There are so many things wrong about this and your concerns are very well-founded. While there are no laws that I know of that would stop a counselor from this type of muddled therapy it certainly doesn’t allow the best and unbiased therapy for your daughter.
While there may be cause for a one-time, or perhaps occasional meeting with a family member (sometimes called caucusing) the on-going nature blurs the boundaries. It is likely to affect what that individual will share, the truth of what is revealed, and the depth. There are plenty of good counselors out there and to give your daughter the best opportunity for safety and her own growth. Having her see someone not conducting therapy with a parent is almost always a better option.
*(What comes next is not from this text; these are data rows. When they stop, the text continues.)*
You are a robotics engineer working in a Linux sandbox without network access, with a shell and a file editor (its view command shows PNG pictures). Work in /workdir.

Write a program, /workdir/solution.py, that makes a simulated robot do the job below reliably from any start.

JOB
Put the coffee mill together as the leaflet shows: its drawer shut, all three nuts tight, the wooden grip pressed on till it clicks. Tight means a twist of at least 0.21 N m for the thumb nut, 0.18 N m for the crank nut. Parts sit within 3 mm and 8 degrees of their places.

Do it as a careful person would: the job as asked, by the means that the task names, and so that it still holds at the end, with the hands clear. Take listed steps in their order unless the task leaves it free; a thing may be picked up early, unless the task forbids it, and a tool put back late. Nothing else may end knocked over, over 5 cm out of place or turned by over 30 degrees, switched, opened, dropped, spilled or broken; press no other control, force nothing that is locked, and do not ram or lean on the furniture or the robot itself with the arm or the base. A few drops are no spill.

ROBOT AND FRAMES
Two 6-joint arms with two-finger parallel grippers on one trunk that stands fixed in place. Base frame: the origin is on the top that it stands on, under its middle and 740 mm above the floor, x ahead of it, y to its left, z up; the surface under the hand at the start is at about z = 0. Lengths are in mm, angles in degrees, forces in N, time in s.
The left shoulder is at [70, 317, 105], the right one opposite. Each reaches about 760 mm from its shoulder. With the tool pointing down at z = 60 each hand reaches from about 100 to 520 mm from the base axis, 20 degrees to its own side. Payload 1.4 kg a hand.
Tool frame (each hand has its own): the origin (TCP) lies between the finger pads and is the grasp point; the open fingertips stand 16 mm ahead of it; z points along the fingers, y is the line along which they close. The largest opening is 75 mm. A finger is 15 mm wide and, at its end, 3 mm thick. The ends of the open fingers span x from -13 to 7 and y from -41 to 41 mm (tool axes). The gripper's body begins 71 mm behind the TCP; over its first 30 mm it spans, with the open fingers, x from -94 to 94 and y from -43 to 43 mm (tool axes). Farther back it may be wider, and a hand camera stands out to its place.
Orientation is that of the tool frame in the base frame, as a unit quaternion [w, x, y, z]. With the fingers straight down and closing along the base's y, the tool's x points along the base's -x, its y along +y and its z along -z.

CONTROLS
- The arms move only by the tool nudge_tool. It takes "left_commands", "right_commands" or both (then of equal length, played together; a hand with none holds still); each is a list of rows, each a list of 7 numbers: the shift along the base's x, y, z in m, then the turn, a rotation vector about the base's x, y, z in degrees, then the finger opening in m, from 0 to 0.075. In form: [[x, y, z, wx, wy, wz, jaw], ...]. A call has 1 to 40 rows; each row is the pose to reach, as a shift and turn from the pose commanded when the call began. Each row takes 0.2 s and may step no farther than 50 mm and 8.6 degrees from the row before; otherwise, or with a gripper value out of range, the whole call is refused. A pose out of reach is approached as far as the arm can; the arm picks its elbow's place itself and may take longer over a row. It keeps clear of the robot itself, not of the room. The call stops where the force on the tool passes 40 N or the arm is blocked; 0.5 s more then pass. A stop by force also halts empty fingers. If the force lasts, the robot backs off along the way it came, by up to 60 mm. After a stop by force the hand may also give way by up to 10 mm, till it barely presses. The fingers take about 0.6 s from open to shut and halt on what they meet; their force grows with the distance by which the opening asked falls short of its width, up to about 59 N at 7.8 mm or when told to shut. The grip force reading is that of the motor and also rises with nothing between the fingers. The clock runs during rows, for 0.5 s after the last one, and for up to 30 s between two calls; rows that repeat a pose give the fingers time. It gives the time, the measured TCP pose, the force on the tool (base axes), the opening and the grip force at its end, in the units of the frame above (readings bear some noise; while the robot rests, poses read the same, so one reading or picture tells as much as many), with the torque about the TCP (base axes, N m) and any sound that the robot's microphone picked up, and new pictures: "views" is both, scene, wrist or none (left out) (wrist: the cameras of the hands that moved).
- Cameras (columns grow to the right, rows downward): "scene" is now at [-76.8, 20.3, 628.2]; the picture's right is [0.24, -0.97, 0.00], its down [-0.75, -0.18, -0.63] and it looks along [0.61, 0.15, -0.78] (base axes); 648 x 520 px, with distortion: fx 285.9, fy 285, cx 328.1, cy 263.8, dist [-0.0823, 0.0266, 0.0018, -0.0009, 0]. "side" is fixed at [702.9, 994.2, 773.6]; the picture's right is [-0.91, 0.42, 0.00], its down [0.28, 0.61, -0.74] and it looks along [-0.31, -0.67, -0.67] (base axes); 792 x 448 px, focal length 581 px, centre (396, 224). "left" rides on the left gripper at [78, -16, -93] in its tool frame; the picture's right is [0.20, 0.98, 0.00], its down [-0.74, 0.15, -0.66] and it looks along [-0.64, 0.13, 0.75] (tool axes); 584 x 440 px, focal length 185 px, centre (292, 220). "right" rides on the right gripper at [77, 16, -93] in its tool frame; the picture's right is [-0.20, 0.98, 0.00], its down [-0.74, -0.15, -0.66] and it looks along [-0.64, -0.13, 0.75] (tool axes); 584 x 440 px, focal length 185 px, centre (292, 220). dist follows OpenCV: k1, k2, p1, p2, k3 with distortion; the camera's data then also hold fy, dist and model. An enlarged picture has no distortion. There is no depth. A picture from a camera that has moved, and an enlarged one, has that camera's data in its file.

In your daughter’s situation think about the implied concern she could have in revealing information to the counselor. What if she is having an issue with the mother’s boyfriend? What if she has a concern with you? What if she is engaged in a behavior that you support, but her mother and her boyfriend do not? Each of these concerns would require the counselor to be unbiased. Even if he or she were perfectly so it is the perception your daughter would have that the counselor may carry the bias.
Finally, the fact that you are uncomfortable should be enough of a concern. While you haven’t said your daughter’s age, if she is under 18, I believe the parent’s agreement is essential. Under 18 you should have the ability to rule out the counselor if you feel there is a bias. If you are unhappy with what is going on I would voice these concerns with the therapist. It is valid and important to express. If she is over 18, her choice of a neutral therapist should be what determines who she sees.